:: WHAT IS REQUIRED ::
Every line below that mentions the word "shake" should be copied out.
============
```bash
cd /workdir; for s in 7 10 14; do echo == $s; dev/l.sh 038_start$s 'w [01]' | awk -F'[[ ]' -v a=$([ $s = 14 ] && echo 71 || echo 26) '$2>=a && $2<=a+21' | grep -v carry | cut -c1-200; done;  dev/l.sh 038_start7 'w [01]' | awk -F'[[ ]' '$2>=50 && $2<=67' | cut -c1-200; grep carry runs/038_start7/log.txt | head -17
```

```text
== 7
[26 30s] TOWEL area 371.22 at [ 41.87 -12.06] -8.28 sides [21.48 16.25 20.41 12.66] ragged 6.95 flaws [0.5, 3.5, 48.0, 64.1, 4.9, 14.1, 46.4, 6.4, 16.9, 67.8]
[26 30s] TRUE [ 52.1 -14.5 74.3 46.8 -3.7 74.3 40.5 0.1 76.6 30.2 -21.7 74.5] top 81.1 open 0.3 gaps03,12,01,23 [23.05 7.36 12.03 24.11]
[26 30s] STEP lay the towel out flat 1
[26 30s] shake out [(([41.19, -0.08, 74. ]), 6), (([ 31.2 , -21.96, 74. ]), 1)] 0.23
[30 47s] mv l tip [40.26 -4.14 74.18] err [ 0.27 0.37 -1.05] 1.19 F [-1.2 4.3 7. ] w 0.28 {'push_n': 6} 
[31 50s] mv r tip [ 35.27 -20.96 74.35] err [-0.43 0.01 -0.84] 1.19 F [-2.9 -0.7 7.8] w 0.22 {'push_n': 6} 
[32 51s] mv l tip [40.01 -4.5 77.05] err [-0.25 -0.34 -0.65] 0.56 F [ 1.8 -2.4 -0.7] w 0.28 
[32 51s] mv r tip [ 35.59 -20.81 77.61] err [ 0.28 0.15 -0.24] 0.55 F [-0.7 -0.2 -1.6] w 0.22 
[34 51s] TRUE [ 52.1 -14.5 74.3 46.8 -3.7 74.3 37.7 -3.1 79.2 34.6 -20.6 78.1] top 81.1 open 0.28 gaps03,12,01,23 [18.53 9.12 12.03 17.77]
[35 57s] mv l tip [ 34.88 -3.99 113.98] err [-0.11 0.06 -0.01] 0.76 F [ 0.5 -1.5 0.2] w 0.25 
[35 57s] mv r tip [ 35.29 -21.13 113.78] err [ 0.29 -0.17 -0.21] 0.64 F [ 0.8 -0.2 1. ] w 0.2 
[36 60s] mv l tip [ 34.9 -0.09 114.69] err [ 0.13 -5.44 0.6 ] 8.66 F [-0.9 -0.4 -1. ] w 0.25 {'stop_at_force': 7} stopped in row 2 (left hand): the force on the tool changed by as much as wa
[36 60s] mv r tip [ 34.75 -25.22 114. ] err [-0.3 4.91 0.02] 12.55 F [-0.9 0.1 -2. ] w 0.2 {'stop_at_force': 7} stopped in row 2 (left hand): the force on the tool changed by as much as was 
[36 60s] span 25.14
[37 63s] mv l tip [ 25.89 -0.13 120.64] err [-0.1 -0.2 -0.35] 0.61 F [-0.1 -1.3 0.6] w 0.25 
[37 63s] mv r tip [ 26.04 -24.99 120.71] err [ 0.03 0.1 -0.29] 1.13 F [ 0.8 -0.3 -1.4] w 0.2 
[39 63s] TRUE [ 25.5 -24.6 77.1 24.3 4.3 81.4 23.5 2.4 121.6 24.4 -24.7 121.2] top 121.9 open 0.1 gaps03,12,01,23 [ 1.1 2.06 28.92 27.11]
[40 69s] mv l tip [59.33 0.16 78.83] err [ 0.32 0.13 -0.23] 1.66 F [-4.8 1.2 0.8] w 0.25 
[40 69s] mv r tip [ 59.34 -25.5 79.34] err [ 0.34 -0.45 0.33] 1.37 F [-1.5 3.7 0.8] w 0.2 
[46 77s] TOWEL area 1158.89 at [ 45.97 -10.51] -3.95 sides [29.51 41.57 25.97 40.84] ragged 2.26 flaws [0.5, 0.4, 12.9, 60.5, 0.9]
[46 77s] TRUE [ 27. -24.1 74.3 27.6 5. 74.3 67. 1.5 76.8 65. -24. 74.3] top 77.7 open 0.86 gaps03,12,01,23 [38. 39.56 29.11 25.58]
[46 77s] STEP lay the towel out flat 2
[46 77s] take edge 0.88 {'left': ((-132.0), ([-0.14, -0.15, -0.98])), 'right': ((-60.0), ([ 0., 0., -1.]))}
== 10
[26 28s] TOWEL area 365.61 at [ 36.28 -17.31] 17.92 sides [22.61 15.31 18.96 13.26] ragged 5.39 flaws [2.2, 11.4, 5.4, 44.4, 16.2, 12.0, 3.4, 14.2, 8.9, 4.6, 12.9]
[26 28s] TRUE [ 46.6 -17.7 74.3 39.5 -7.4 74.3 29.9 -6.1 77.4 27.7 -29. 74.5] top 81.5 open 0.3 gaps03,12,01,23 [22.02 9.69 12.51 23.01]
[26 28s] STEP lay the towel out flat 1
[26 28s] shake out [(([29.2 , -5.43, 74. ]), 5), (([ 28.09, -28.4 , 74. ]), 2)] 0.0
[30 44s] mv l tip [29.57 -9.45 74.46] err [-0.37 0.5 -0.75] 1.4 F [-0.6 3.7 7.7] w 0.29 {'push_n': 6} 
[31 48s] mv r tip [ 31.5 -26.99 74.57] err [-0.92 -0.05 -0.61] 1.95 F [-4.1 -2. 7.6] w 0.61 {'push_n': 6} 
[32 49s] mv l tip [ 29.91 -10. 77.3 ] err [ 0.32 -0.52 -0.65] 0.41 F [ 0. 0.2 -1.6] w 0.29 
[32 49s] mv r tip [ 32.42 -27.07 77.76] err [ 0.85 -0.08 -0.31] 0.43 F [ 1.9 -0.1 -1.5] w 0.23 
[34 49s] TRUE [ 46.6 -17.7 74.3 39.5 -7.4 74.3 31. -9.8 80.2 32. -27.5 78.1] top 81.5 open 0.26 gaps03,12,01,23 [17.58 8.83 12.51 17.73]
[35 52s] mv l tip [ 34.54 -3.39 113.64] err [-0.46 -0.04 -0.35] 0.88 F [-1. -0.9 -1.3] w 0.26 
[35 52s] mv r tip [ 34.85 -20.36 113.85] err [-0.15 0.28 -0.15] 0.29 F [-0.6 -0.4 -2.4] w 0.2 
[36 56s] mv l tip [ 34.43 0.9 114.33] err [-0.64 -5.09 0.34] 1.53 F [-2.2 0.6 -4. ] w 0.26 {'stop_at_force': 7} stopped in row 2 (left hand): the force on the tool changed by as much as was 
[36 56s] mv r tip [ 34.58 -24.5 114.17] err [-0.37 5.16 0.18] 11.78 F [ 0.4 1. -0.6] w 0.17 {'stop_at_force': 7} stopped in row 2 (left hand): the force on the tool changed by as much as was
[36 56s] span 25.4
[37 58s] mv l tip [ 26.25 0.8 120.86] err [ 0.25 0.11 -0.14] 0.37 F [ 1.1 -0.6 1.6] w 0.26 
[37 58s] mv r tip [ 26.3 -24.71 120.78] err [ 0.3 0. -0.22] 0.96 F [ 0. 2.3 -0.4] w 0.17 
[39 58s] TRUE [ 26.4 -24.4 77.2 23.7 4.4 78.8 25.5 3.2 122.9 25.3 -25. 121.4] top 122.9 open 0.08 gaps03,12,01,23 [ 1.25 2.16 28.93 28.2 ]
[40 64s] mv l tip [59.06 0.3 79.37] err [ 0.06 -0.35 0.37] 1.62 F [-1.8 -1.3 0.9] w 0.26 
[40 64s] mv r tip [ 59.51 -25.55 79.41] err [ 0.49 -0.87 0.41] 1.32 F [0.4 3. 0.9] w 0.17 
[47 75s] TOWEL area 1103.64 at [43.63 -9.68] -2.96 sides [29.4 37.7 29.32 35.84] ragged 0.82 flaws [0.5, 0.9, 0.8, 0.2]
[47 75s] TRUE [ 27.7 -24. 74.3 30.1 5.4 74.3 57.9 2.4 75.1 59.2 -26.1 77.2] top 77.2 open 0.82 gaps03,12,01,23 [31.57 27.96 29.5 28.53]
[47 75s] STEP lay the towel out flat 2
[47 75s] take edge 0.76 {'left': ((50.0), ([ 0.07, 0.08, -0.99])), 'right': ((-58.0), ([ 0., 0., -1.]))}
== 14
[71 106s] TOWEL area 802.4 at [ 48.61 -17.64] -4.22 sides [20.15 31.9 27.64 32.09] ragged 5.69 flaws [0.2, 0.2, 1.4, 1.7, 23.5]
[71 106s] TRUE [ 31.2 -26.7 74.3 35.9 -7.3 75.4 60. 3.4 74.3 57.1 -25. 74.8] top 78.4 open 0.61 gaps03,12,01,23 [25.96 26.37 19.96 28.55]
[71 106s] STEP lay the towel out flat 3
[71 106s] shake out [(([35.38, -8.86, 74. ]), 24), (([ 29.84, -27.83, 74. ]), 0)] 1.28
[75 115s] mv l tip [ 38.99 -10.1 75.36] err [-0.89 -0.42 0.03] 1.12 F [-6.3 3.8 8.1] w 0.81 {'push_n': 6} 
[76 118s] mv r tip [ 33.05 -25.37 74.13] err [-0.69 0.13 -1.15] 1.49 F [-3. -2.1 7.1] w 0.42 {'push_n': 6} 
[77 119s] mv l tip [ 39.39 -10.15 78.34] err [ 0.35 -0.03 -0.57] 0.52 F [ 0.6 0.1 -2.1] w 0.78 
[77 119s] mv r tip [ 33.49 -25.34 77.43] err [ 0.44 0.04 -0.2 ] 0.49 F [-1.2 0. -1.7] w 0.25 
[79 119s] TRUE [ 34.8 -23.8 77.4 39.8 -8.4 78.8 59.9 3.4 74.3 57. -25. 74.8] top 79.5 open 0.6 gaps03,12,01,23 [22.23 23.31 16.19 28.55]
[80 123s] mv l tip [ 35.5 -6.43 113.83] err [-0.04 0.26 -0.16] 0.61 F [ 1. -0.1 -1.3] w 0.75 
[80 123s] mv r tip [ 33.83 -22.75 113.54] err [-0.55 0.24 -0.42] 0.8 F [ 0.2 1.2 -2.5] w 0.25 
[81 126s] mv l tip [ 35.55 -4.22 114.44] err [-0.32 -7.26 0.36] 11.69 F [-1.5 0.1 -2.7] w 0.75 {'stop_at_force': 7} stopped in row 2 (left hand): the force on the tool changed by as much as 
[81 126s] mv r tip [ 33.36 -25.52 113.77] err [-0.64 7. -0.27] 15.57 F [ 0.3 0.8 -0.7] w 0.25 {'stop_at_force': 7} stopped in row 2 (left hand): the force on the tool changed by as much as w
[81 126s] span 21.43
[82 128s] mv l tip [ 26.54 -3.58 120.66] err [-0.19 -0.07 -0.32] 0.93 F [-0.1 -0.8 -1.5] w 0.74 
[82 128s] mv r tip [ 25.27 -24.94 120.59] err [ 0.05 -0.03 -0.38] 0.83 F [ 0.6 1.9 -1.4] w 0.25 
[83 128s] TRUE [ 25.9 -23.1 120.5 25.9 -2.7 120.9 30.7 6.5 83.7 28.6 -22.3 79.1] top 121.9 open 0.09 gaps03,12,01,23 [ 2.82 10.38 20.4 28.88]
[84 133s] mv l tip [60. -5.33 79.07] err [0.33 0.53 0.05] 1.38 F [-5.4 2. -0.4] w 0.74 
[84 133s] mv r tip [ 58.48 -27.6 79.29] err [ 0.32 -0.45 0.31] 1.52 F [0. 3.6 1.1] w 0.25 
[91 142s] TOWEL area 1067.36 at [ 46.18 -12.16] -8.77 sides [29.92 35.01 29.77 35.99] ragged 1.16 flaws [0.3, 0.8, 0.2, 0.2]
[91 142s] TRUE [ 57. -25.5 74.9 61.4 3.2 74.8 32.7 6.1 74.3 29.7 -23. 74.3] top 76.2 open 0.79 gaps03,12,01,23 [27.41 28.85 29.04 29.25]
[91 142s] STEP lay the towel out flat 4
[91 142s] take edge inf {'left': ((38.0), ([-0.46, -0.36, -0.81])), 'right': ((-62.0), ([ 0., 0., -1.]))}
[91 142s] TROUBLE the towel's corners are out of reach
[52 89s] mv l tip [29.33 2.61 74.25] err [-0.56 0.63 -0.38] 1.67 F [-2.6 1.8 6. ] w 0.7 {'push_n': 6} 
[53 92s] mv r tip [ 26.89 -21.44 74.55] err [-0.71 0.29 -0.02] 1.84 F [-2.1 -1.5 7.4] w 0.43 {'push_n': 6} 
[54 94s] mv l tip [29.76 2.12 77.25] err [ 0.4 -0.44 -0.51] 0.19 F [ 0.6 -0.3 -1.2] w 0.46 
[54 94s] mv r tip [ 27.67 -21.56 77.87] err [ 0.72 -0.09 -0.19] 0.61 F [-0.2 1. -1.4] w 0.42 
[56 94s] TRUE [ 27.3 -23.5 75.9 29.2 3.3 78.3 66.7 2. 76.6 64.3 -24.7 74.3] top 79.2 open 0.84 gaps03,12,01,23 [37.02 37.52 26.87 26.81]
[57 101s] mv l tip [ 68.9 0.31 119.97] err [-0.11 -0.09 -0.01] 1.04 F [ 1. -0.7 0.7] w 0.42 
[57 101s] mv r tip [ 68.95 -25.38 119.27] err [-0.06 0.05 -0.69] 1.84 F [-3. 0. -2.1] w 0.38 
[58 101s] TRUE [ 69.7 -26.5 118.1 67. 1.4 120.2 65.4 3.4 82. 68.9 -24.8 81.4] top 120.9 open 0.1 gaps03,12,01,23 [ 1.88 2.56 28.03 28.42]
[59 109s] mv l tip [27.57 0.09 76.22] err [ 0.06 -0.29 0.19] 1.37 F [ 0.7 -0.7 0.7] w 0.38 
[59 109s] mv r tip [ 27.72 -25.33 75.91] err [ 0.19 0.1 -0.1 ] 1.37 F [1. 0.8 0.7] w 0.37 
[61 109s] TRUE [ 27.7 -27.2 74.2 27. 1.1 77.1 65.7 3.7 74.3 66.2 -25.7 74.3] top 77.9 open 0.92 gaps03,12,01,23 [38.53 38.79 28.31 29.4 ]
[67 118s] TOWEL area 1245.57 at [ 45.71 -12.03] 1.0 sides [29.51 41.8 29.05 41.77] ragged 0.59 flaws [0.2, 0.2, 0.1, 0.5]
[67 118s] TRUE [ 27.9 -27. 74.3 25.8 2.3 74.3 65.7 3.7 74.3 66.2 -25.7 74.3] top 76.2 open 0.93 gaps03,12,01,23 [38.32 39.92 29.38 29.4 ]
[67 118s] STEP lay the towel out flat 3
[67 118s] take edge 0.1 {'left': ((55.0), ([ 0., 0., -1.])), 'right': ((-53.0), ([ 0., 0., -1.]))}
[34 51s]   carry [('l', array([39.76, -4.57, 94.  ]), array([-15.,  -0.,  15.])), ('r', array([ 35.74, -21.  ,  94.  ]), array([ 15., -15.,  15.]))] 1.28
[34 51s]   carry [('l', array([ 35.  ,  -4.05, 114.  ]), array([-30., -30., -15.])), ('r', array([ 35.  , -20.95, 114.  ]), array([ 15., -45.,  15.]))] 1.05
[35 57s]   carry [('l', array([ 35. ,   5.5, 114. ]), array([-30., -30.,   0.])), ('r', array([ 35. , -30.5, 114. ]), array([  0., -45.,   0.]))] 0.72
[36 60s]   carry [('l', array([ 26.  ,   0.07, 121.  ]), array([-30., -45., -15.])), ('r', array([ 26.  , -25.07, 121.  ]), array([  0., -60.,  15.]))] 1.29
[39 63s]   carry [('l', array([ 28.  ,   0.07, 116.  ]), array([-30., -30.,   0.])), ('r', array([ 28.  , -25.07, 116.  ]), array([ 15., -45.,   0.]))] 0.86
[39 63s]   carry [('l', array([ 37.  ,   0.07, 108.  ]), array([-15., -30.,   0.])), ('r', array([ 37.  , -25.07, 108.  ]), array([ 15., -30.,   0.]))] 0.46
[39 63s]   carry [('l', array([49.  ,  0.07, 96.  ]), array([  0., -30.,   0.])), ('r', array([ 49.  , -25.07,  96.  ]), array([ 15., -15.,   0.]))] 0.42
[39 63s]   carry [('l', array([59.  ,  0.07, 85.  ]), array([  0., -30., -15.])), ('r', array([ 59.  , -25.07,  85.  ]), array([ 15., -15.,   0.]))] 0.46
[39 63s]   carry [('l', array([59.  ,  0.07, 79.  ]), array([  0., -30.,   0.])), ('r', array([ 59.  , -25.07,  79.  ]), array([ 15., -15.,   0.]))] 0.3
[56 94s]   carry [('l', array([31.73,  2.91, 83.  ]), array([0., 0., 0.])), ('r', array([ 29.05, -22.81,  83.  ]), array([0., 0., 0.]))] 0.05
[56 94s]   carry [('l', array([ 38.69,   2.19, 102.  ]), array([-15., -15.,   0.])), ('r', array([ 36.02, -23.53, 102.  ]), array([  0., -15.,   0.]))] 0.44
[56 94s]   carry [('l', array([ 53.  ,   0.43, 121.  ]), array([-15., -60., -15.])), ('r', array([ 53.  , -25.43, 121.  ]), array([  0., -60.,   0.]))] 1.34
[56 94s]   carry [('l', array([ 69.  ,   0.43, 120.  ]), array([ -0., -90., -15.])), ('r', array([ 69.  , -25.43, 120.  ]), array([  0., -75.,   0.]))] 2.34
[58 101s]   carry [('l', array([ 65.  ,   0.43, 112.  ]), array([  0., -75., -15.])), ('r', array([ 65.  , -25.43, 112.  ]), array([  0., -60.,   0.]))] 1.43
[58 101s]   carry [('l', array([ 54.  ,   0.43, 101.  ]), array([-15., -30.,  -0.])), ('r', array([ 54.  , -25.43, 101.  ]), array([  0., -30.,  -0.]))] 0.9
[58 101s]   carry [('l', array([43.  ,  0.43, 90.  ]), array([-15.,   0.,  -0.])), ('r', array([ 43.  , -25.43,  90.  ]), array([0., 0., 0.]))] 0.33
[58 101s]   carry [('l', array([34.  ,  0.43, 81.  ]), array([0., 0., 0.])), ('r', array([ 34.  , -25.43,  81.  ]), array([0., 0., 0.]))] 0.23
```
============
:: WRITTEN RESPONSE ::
[26 30s] shake out [(([41.19, -0.08, 74. ]), 6), (([ 31.2 , -21.96, 74. ]), 1)] 0.23
[26 28s] shake out [(([29.2 , -5.43, 74. ]), 5), (([ 28.09, -28.4 , 74. ]), 2)] 0.0
[71 106s] shake out [(([35.38, -8.86, 74. ]), 24), (([ 29.84, -27.83, 74. ]), 0)] 1.28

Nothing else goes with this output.